The ongoing conflict between Israel and Hamas has intensified security concerns in the region. A dispute often managed and mediated by Saudi Arabia and Egypt, however, now partly rests on the negotiating skills of the Qataris. Having alienated Hamas over its treatment of the Muslim Brotherhood, Egypt’s new government has been supplanted by Qatar at the mediation table. Saudi Arabia, meanwhile, has faced-off against Hamas by proxy in Syria and has also been unable to bring a swift end to the deadly violence in Gaza.
Qatar is ruled by the House of Thani which has controlled the peninsula since the mid-19th century. This was at the time of the ‘Great Game’, when British and Russian imperialists sought decisive influence over Central Asia and the Middle East. It was the ‘British Raj’, based in India, that came to exert a dominant influence over the Persian Gulf creating a maritime truce amongst its states that gave Britain a crucial economic advantage.

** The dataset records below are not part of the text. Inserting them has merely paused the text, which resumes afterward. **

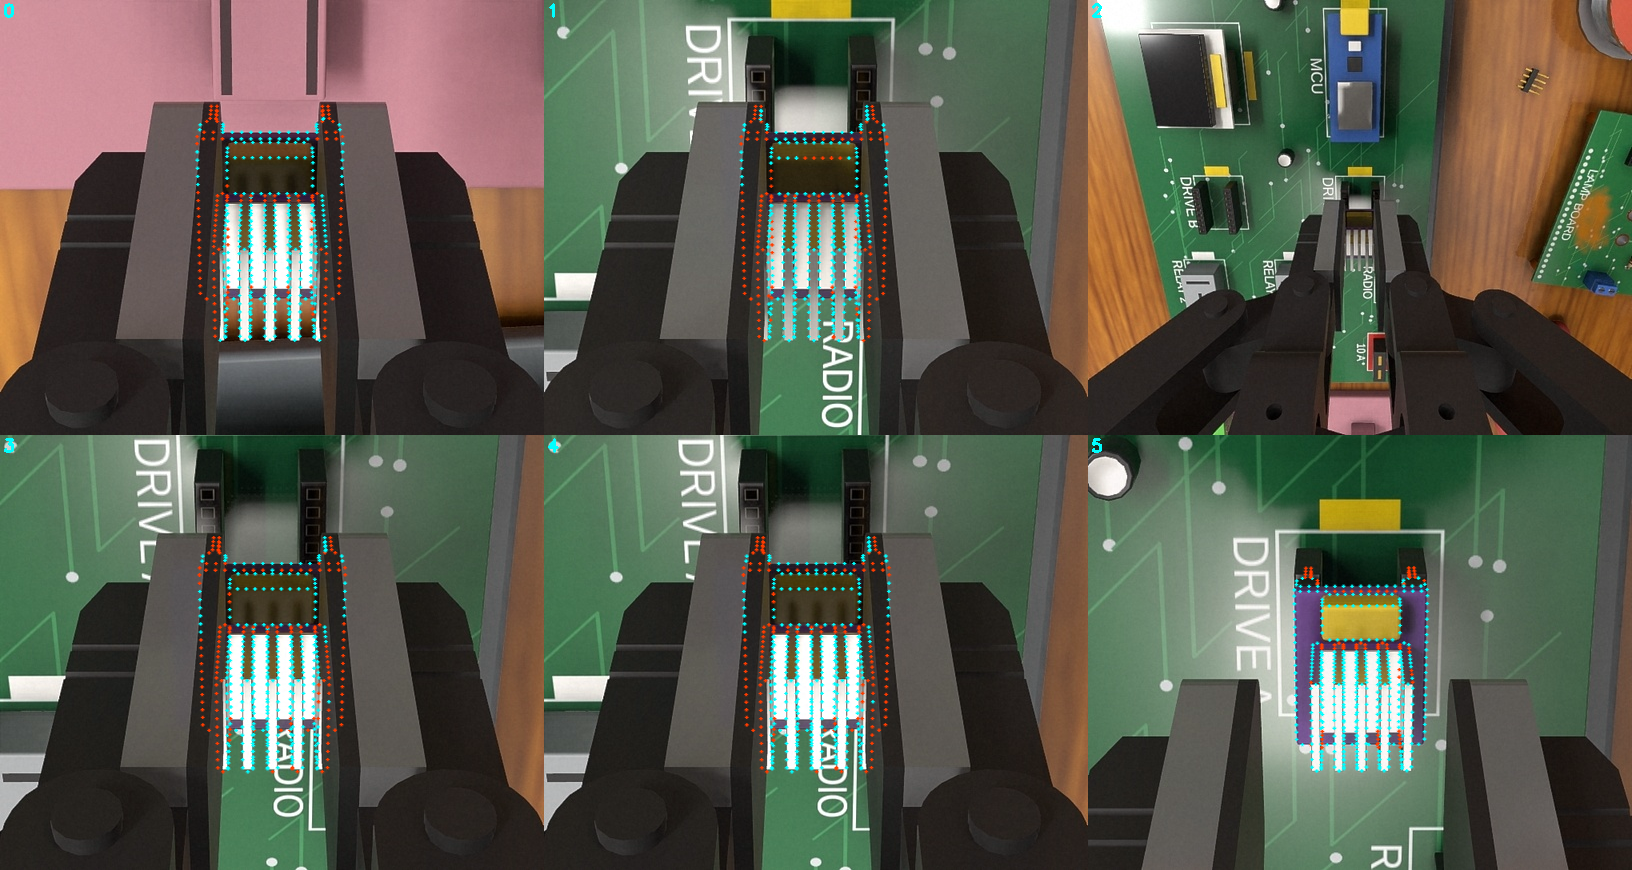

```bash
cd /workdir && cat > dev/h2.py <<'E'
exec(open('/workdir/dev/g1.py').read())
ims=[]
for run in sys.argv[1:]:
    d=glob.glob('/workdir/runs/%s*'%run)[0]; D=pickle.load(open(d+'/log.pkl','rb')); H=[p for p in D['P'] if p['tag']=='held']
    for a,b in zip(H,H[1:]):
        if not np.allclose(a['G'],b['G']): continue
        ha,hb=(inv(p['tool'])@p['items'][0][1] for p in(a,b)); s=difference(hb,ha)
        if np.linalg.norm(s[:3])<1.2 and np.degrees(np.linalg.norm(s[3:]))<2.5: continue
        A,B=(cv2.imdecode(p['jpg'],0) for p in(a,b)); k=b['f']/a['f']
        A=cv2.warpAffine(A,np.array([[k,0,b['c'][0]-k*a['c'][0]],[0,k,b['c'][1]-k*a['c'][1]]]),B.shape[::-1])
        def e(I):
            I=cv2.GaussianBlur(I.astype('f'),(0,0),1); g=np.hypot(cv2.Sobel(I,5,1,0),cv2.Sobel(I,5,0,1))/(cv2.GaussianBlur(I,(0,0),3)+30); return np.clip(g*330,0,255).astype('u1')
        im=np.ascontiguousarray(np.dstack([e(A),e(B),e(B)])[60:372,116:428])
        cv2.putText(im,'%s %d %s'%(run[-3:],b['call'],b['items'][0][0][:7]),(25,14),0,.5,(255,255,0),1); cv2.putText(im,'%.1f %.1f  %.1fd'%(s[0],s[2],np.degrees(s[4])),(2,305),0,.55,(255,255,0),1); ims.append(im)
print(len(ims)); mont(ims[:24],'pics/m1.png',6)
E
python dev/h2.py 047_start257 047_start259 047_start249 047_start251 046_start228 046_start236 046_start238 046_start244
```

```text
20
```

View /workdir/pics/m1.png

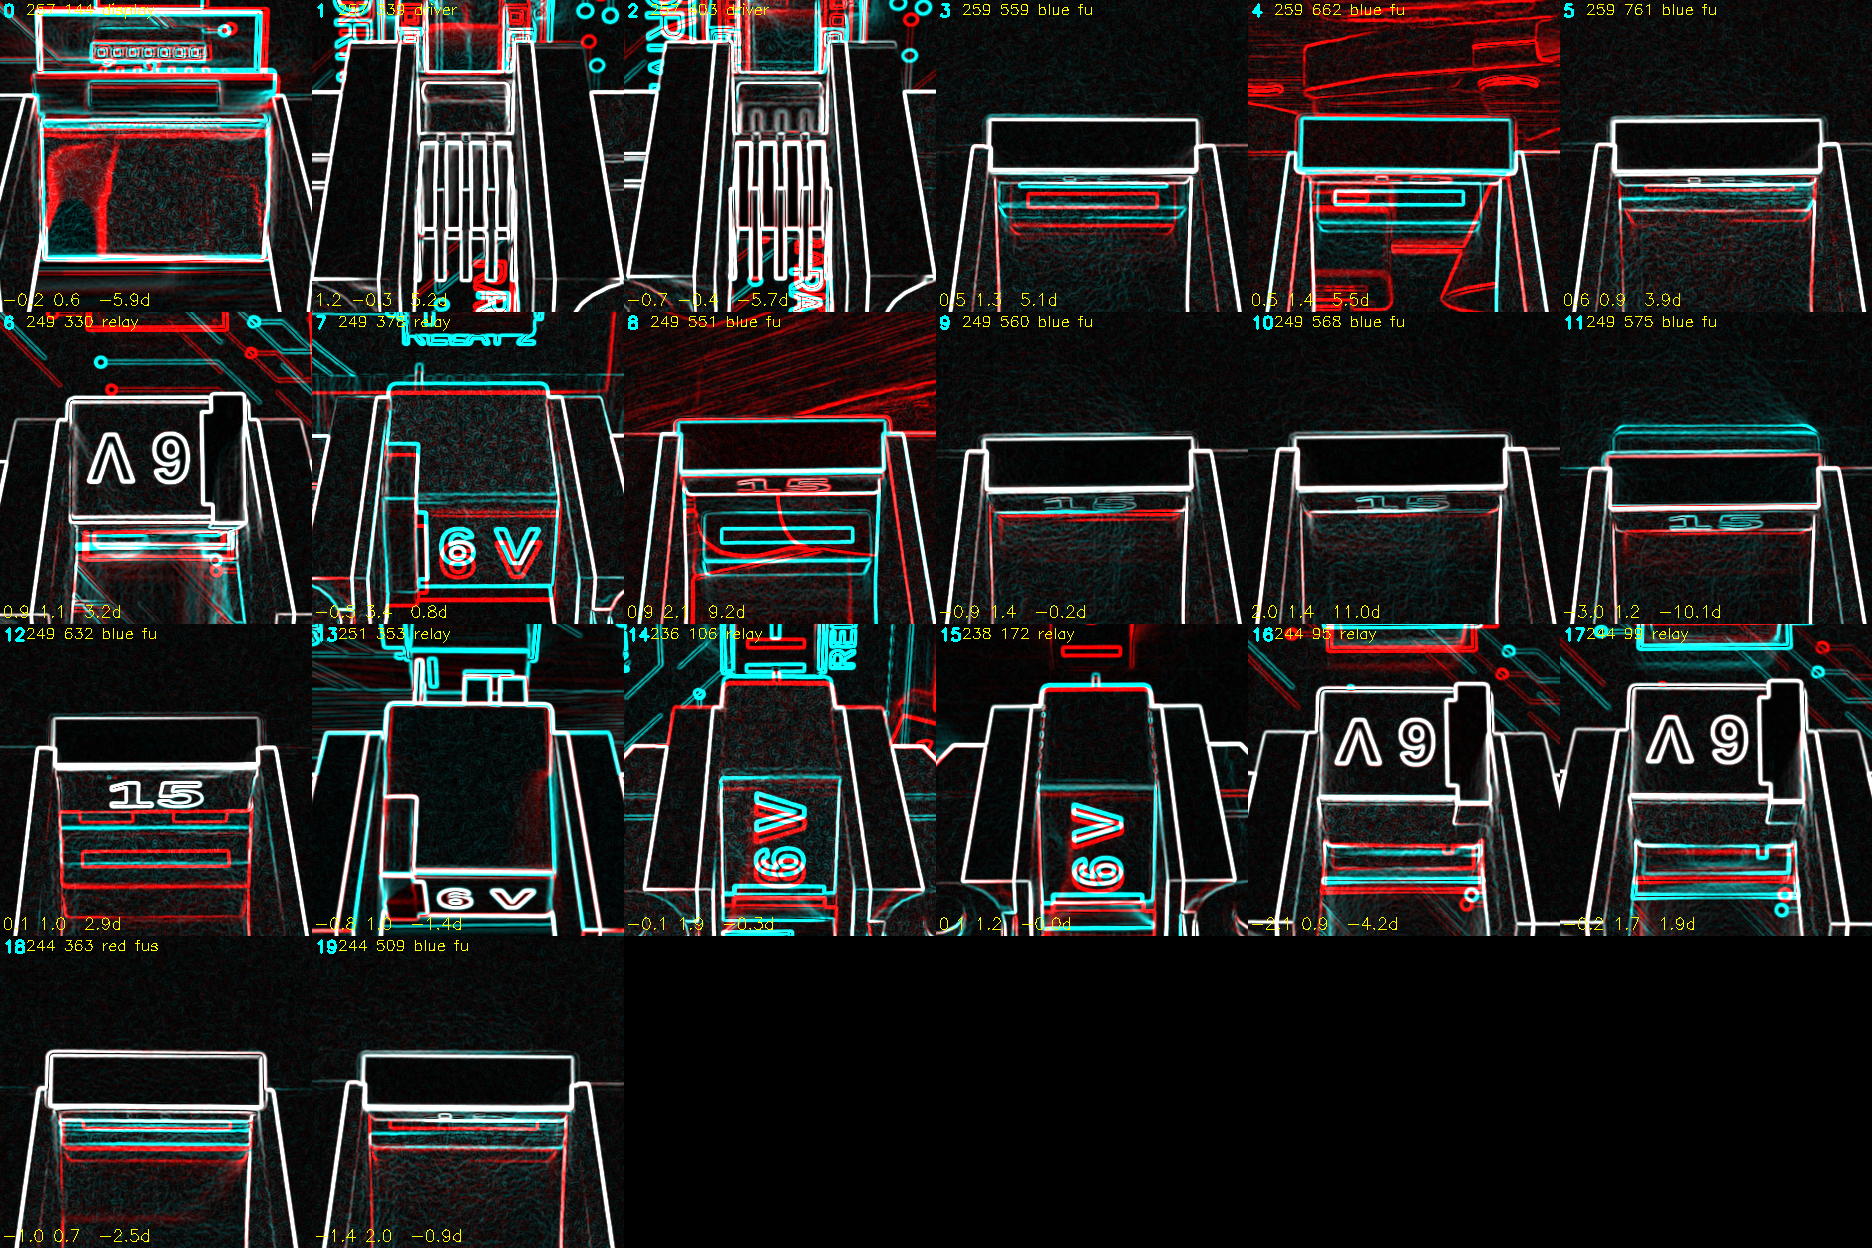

In 1971, David Holden wrote:
There is little doubt that as long as the current régimes in Bahrein, Qatar and the seven Trucial States remain in power they will continue to follow the habits of the past 150 years and look to Britain for help and advice, even if direct military protection is denied them.
Qatar was seen as trapped in Britain’s shadow, even in the post-colonial world. Such a theory has not been borne out. As early as 1957 Qatar had provided a refuge for Yasser Arafat and other leaders of the burgeoning Fatah movement after an agreement between General Nasser of Egypt and the UN to expel guerrilla groups from the Gaza Strip (Rouleau, 1975).
As the country’s oil wealth grew rapidly in the second half of the 20th century, Qatar began to exert greater influence in regional affairs. Any notions that it may remain in the British, or even Saudi, shadow, failed to materialise.
The founding of Al Jazeera in 1996 further strengthened the regional and international prowess of Qatar. Funded by the Thani Emirs, it has become the Arabic mouthpiece across the globe, with news disseminated to suit the priorities of Qatar’s rulers.
Support for the Muslim Brotherhood and other popular Islamist movements in the Middle East has helped Qatar’s rulers dismiss any accusations of arrogant aloofness and provided an important bargaining chip in negotiating on behalf of Hamas. Whether Qatar has the assertiveness to use the tools at its disposal remains to be seen.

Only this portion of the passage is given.